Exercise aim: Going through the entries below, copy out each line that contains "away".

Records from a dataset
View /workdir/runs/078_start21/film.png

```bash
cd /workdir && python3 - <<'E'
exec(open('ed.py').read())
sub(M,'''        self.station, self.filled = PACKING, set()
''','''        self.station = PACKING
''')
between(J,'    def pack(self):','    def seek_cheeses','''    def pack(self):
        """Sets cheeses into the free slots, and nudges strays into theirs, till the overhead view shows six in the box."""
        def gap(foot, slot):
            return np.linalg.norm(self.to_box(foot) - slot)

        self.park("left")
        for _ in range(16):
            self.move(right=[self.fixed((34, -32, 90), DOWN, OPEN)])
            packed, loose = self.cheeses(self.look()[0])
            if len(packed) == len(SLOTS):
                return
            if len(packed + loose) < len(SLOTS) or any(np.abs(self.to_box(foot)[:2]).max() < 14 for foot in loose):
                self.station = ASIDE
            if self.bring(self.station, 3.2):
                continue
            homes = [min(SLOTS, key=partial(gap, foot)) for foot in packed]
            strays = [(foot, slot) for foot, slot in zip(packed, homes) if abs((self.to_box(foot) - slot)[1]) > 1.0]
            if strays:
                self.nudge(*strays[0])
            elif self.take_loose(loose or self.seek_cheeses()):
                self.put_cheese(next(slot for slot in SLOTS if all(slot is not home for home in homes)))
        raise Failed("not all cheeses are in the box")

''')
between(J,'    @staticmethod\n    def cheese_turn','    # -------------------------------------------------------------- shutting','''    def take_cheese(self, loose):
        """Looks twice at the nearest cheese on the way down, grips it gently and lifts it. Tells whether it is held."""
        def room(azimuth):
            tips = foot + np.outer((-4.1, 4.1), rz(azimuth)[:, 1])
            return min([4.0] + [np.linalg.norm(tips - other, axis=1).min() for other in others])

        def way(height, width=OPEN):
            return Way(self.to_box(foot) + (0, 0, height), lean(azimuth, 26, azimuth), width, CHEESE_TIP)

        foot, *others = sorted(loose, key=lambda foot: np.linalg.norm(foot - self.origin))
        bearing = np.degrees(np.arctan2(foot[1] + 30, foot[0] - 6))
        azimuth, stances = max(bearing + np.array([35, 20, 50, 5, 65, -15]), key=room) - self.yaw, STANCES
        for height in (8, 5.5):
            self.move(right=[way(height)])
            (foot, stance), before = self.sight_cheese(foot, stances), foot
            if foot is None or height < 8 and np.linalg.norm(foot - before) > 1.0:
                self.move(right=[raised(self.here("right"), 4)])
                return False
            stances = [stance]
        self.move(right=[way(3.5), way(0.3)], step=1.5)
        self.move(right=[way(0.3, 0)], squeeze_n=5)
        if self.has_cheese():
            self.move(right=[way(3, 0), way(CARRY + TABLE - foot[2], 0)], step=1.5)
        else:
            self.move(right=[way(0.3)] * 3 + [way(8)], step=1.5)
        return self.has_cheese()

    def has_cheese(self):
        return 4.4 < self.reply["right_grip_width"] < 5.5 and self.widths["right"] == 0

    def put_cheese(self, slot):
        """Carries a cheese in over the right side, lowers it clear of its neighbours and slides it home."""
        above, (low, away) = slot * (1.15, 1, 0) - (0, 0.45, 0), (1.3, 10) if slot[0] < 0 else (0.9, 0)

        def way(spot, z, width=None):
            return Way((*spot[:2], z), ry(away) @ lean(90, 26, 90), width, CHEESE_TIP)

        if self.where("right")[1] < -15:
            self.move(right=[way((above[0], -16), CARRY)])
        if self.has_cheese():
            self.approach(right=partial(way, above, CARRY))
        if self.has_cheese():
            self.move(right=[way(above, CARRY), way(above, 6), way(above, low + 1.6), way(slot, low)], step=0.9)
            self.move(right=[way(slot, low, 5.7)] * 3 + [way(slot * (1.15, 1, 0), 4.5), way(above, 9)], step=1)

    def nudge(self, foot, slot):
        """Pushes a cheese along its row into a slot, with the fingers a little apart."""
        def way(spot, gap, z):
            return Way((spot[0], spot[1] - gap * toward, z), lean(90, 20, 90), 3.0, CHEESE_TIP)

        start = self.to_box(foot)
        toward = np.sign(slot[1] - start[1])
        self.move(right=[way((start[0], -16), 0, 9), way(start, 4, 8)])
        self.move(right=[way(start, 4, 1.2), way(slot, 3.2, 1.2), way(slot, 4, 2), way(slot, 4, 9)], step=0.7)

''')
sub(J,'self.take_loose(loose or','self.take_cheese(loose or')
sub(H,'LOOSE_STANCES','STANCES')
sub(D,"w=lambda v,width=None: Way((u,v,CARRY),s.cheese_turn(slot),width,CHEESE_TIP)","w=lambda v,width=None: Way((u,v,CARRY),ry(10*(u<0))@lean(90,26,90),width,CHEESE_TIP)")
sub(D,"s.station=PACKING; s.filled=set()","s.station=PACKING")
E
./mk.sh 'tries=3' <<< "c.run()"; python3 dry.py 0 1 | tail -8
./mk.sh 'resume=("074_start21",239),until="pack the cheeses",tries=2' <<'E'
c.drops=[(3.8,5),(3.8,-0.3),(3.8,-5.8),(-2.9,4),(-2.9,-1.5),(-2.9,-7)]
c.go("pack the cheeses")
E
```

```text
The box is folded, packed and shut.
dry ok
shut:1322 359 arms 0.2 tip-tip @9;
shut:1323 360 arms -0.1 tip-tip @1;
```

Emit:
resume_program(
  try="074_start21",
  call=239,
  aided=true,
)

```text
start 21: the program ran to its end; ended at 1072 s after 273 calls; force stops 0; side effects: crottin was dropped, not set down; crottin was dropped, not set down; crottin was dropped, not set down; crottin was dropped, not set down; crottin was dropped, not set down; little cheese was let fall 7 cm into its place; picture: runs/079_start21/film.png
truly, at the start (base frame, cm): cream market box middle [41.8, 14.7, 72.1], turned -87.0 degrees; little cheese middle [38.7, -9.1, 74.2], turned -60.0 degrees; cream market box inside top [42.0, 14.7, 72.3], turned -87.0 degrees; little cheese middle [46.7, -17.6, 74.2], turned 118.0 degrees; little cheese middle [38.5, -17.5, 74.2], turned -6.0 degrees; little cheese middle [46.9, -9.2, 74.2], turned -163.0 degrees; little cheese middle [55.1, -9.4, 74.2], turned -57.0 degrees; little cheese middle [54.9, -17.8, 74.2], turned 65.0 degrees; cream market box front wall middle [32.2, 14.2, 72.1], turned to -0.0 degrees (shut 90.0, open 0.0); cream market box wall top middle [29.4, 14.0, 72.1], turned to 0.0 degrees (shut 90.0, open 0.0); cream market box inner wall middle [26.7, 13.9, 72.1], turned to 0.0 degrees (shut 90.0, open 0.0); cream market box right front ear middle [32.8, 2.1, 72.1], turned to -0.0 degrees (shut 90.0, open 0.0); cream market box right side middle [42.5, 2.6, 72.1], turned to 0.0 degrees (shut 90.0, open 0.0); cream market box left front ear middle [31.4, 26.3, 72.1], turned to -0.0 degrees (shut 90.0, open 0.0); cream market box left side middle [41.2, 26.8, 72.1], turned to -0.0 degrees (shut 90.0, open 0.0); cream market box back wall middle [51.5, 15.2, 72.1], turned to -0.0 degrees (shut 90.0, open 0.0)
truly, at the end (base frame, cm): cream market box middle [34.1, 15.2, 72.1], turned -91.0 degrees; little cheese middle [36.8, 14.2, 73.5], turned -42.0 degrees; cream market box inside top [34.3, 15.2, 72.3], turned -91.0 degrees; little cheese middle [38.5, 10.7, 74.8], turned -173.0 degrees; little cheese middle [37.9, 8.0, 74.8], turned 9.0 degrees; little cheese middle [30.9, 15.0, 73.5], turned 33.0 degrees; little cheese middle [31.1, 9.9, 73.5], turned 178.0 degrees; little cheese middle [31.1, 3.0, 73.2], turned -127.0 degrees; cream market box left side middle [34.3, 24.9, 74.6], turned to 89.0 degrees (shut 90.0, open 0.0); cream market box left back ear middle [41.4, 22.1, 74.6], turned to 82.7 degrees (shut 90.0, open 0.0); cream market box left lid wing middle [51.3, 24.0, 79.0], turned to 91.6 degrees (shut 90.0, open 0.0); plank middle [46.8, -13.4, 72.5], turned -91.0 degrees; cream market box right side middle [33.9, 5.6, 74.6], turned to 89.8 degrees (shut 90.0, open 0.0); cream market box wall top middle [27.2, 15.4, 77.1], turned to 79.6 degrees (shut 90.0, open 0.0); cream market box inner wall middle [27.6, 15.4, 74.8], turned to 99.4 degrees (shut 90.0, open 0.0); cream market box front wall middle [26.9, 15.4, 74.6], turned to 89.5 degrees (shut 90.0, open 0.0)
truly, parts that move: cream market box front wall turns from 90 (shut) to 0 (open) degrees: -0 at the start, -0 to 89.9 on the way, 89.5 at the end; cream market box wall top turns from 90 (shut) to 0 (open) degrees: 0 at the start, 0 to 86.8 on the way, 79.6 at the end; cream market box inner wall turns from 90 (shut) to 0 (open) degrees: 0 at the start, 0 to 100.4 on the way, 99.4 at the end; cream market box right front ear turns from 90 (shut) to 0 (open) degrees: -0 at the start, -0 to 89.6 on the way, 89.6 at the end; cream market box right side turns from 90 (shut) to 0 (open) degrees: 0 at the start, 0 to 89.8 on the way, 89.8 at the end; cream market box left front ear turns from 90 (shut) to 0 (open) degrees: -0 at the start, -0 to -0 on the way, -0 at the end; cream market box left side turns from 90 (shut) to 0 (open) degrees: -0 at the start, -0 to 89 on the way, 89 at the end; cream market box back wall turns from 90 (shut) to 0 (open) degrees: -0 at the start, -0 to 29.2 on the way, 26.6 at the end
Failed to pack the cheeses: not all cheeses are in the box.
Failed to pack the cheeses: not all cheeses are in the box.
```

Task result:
        above, (low, away) = slot * (1.15, 1, 0) - (0, 0.45, 0), (1.3, 10) if slot[0] < 0 else (0.9, 0)
            return Way((*spot[:2], z), ry(away) @ lean(90, 26, 90), width, CHEESE_TIP)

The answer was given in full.